21 April 2014

Redefining the meaning of failure

Courtesy: ViewPoint Online


In every walk of life and every sphere of governance all we can witness is failure. However, the Balochistan provincial government, headed by Chief Minister Dr. Abdul Malik Baloch, has set new benchmarks in failure. 

Biggest failure is its inability to set a stop to kill-and-dump policy pursued by the military to eliminate Baloch nationalists who are demanding their rights. The target killing of Baloch political workers continues unabated. The Balochistan National Party-Mengal (BNP-Mengal), which believes is non-violent political struggle, is the chief victim of these target killings. According to reports, 150 workers of BNP-Mengal have been target killed in last 10 months only.


On 28th March, Wadh Khuzdar,personal body guard of BNP-Mengal’s chief Akhtar Mengal, was gunned down in Khuzdar. The chief of Kasi tribe, Nawab Abdul Zahir Kasi, was abducted on gun point in broad daylight from the center of Quetta on 23rd October last year. He is still missing and Balochistan government has not done anything for his release except a token protest outside the National Assembly.


Second critical failure is its inability to stop sectarian killings. Moreover, on 14th March a political rally took place in Quetta which was organized by the political wing of a sectarian party which declares Shias as infidels. The rally was nothing but a hate mongering debate competition on sectarian grounds, where one speaker proudly talked about completing century, referring to killing of Hazara community. The Government of Balochistan conveniently decided to keep its eyes wide shut and didn’t take any action. The sectarian militancy is rising in the province which is evident by continuous attacks on Hazara community and the culprits remain at large. 


Thirdly, Dr Malik’s government has not done anything to pacify Baloch insurgents. The biggest question facing Balochistan is the insurgency which has entered its 10th year. The federal government has started negotiations with the Taliban who justify barbarity and crimes against humanity in the name of religion. But no such arrangement to deal with the disgruntled Baloch militants, Dr. Malik’s progress in dealing with insurgents is limited to his media statements only. He has failed to initiate any meaningful process for rapprochement with Baloch insurgents, neither he has been able to convince the military establishment to deal this issue through a dialogue. 


However, security is not the only issue the government has failed to address. In fact, the Balochistan government has registered its failure in governance-related issues as well. 

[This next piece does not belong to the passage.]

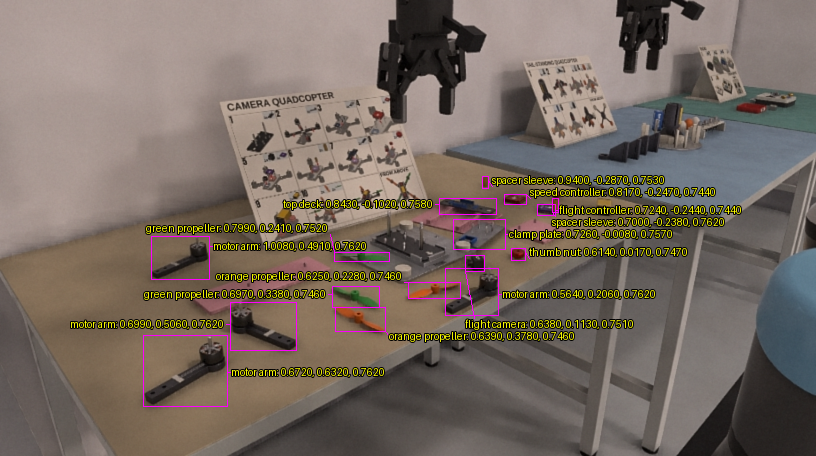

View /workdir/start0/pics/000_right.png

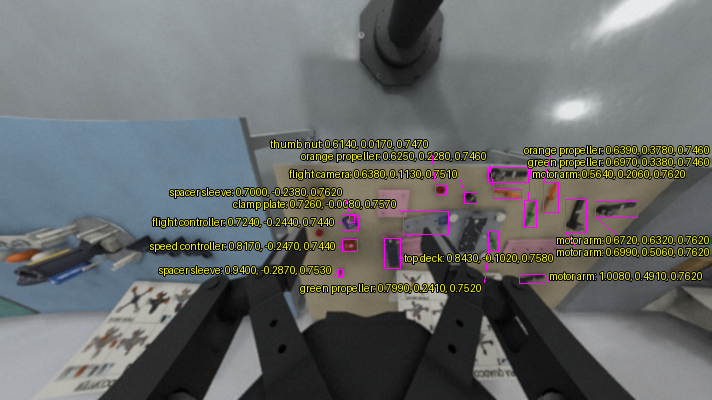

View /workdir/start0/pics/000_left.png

Even Quetta, provincial capital of Baluchistan, is in mess when it comes to civic amenities, let alone other areas. Quetta portrays the image of war-ravaged city. After every rainfall, the roads take the form of mini-rivers. The sanitation system is a mess even in the centre of the city, not to mention its outskirts. The government has miserably failed to address a micro-level problem such as sanitation. In Lahore, flyovers are built in three months but work on Sariab Flyover in Quetta has been going on for the last two years. One may point out that managing Quetta’s affairs is not provincial government’s mandate. It is a municipal committee’s job. The problem is, the government is not ready to accept the mandate of local bodies. It was a welcome step that the Government of Balochistan organized the local body elections but it is delaying the transfer of power to them despite a lapse of over three months now. Why? Because the opposition parties have won in many districts. This reflects the double standards of the provincial government; it wants more autonomy from the federal government but is not prepared to transfer power to districts. 

Delaying transfer of power to local bodies is not the only undemocratic step taken by the Balochistan government. It has also blocked the development funds of the opposition parties. When Dr. Malik was elected as chief minister, there were hopes attached to him. After all, he is the first middle class chief minister. In the past, always a Sardar would occupy the slot. However, owing to bad governance, appeasement of political allies and the desire to continue holding the lucrative office of chief minister at all costs, has rendered him highly unpopular in only ten months. Dr. Malik is just a good looking version of former chief minister Nawab Raisani. 

True, that he has been in power for only ten months. One can not expect miracles from a besieged government. However, it was possible to show an intention and spell out an orientation. That, indeed, is the real failure. Dr. Malik’s government is directionless, uninterested in anything except its survival. A pity!